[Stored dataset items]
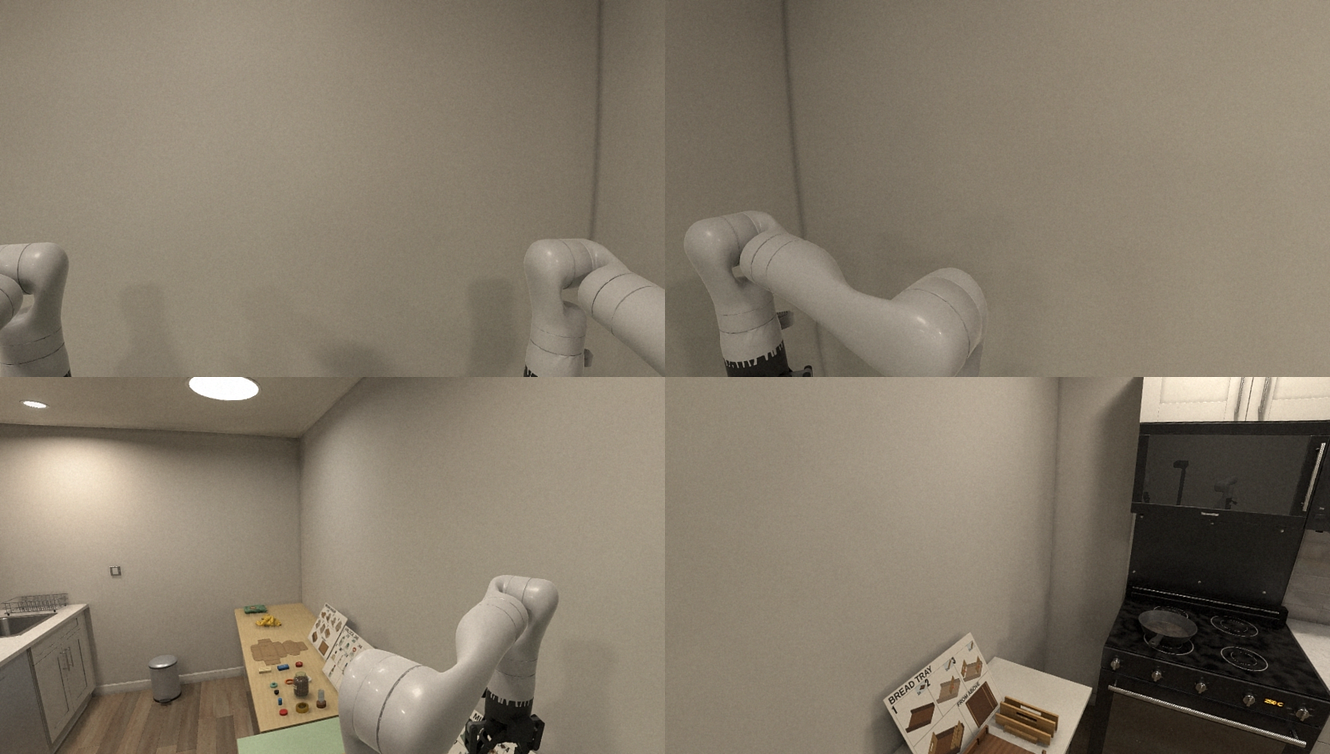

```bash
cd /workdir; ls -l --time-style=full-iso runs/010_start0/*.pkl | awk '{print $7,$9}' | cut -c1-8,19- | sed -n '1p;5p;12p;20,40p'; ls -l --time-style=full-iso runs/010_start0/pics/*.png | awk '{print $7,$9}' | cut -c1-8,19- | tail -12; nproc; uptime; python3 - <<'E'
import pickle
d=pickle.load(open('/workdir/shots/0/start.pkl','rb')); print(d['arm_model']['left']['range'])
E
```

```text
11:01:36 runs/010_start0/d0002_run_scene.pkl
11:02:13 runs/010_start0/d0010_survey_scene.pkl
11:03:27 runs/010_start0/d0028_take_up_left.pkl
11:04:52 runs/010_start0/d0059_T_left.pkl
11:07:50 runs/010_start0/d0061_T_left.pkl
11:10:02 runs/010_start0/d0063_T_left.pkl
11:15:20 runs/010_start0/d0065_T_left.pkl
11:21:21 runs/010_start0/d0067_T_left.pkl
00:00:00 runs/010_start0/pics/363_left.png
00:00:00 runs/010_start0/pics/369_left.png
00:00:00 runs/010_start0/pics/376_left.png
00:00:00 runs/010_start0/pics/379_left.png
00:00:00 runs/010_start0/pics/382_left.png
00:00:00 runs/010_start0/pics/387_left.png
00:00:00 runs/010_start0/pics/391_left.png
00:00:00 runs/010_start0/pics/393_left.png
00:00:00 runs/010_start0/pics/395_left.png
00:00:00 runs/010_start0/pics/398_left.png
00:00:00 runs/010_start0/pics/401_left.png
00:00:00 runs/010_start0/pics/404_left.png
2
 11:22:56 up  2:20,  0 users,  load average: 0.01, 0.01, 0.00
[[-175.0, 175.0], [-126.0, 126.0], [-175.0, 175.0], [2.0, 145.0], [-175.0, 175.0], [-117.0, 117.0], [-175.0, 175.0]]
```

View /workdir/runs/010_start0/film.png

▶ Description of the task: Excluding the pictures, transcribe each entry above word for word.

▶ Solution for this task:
```bash
cd /workdir; ls -l --time-style=full-iso runs/010_start0/*.pkl | awk '{print $7,$9}' | cut -c1-8,19- | sed -n '1p;5p;12p;20,40p'; ls -l --time-style=full-iso runs/010_start0/pics/*.png | awk '{print $7,$9}' | cut -c1-8,19- | tail -12; nproc; uptime; python3 - <<'E'
import pickle
d=pickle.load(open('/workdir/shots/0/start.pkl','rb')); print(d['arm_model']['left']['range'])
E
```

```text
11:01:36 runs/010_start0/d0002_run_scene.pkl
11:02:13 runs/010_start0/d0010_survey_scene.pkl
11:03:27 runs/010_start0/d0028_take_up_left.pkl
11:04:52 runs/010_start0/d0059_T_left.pkl
11:07:50 runs/010_start0/d0061_T_left.pkl
11:10:02 runs/010_start0/d0063_T_left.pkl
11:15:20 runs/010_start0/d0065_T_left.pkl
11:21:21 runs/010_start0/d0067_T_left.pkl
00:00:00 runs/010_start0/pics/363_left.png
00:00:00 runs/010_start0/pics/369_left.png
00:00:00 runs/010_start0/pics/376_left.png
00:00:00 runs/010_start0/pics/379_left.png
00:00:00 runs/010_start0/pics/382_left.png
00:00:00 runs/010_start0/pics/387_left.png
00:00:00 runs/010_start0/pics/391_left.png
00:00:00 runs/010_start0/pics/393_left.png
00:00:00 runs/010_start0/pics/395_left.png
00:00:00 runs/010_start0/pics/398_left.png
00:00:00 runs/010_start0/pics/401_left.png
00:00:00 runs/010_start0/pics/404_left.png
2
 11:22:56 up  2:20,  0 users,  load average: 0.01, 0.01, 0.00
[[-175.0, 175.0], [-126.0, 126.0], [-175.0, 175.0], [2.0, 145.0], [-175.0, 175.0], [-117.0, 117.0], [-175.0, 175.0]]
```

View /workdir/runs/010_start0/film.png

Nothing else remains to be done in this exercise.